Springsteen had little uncertainty about White’s choice; he was aware that the actor was ready to represent the most introspective time in his recording career. “I’d watched The Bear, and how the camera tracked his internal life,” he said. “And if you see him in a film, it’s a well-known phrase, but he’s a stage legend.”
When he first saw White acting as him, he was impressed by the actor’s method. “His performance was entirely from the inner self outward, not just choosing characteristics and wearing them like clothes,” he said. “It’s a non-imitative performance, but somehow it greatly relates to my story and myself.” He viewed it as something similar to his own approach to songwriting – to writing about people whose lives vary significantly from his own. “You have to discover the part of them that is part of you.”

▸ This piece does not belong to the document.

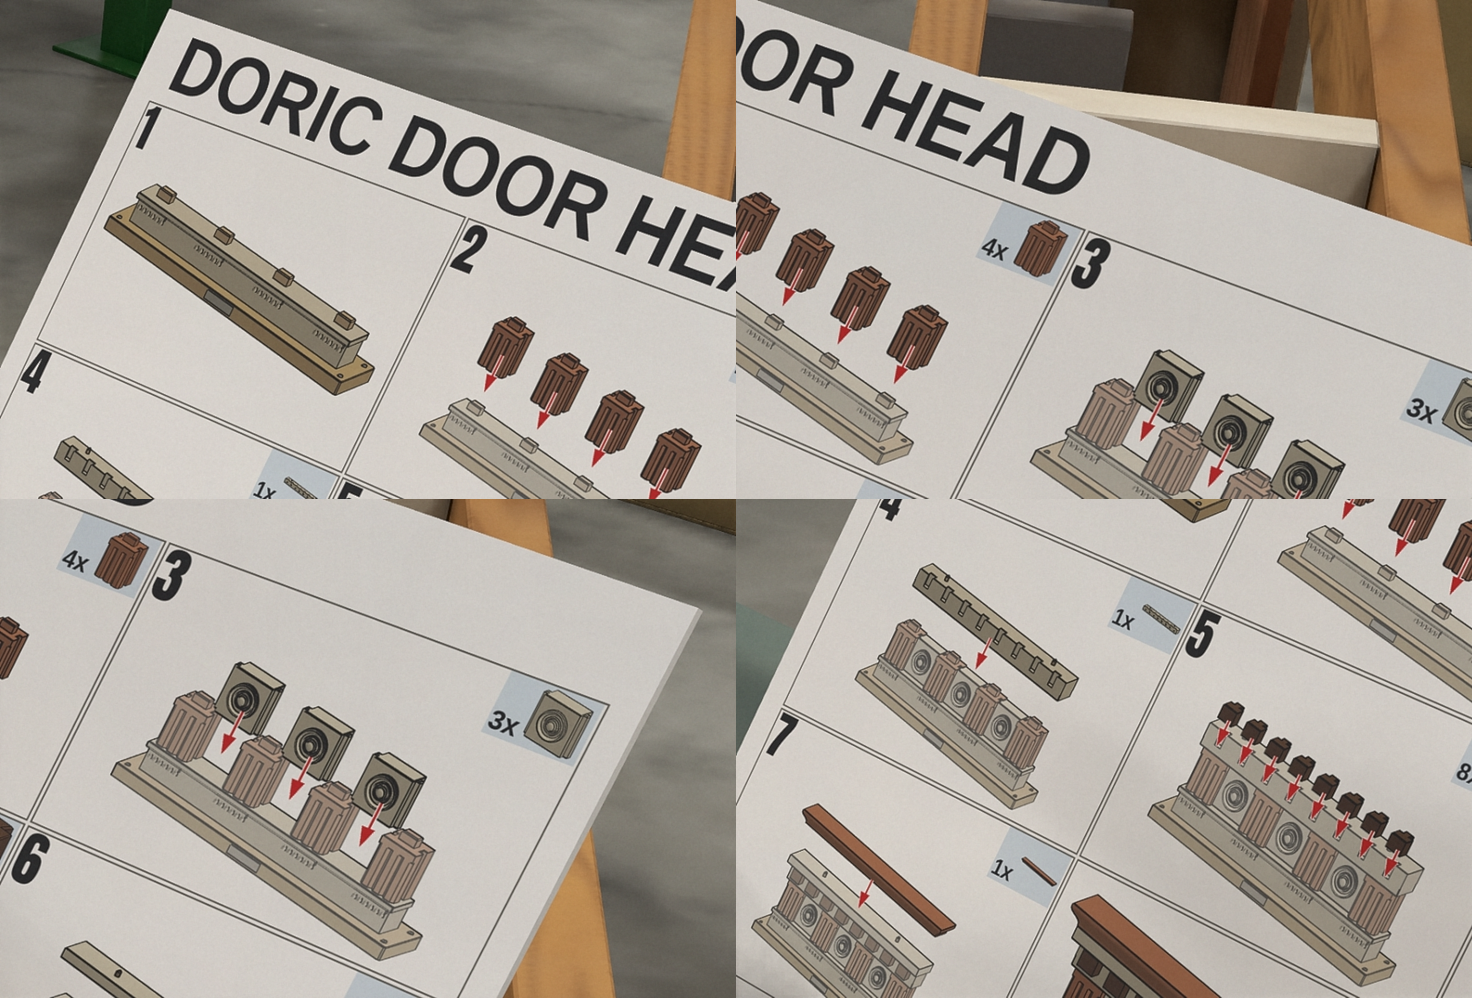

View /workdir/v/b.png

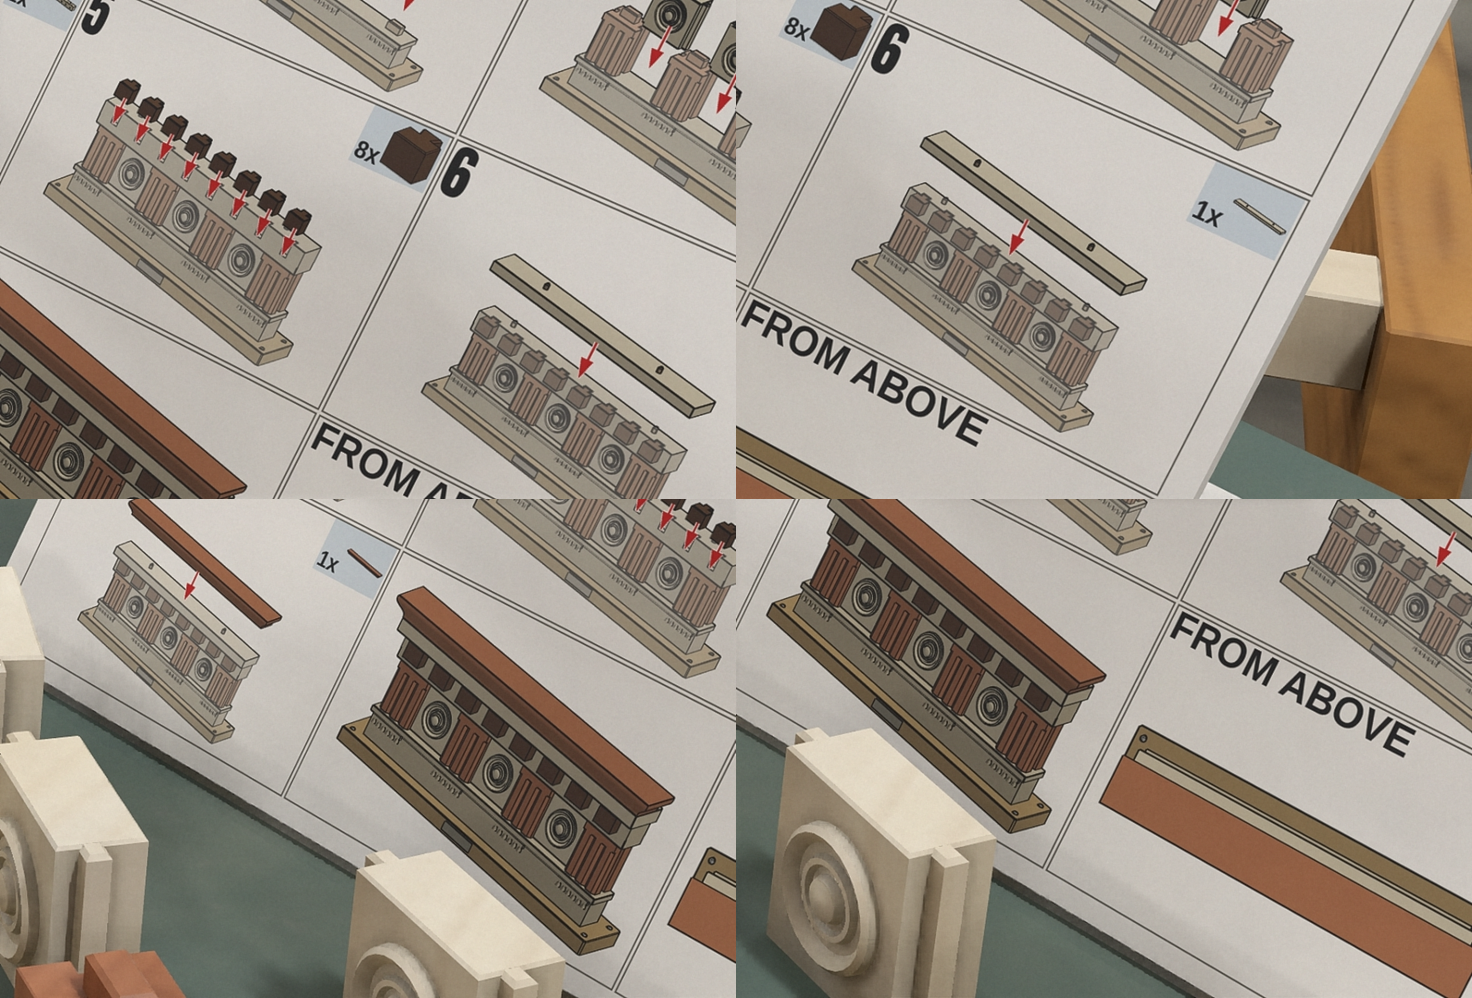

More disconcerting was the way the film pushed him to revisit hard phases in his own life. The recreation of his grandparents’ home in Freehold, New Jersey – a house he once described as “the best and most sorrowful sanctuary I’ve ever known” was strange; Springsteen recounted how often he visited the home in his dreams. “So, to be in that house again … it was truly wondrous, and extremely moving.”
Similarly, it was “a very powerful thing” to see Stephen Graham as his father – depicting his volatile early years, when he experienced unrecognized mental health issues and drank heavily, and the fragility and sweetness of his later years.
Springsteen recounted watching an early showing in the attendance of his sister, who grasped his hand throughout. Just a year younger than her brother, “she recalled all details”. At the end, she looked at him and said: “Isn’t it marvelous that we have that?”
There was an echo, possibly, of the feeling Springsteen hopes to give his own audiences through his live shows. “You establish an ideal world for three hours,” he informed the select group before him last night. “It’s not a fictional universe. It’s a very credible world. It has all the joyful and painful parts of life … But hopefully there’s an element of transcendence that my audience carries away. And with luck it stays with them for as long as they need it.”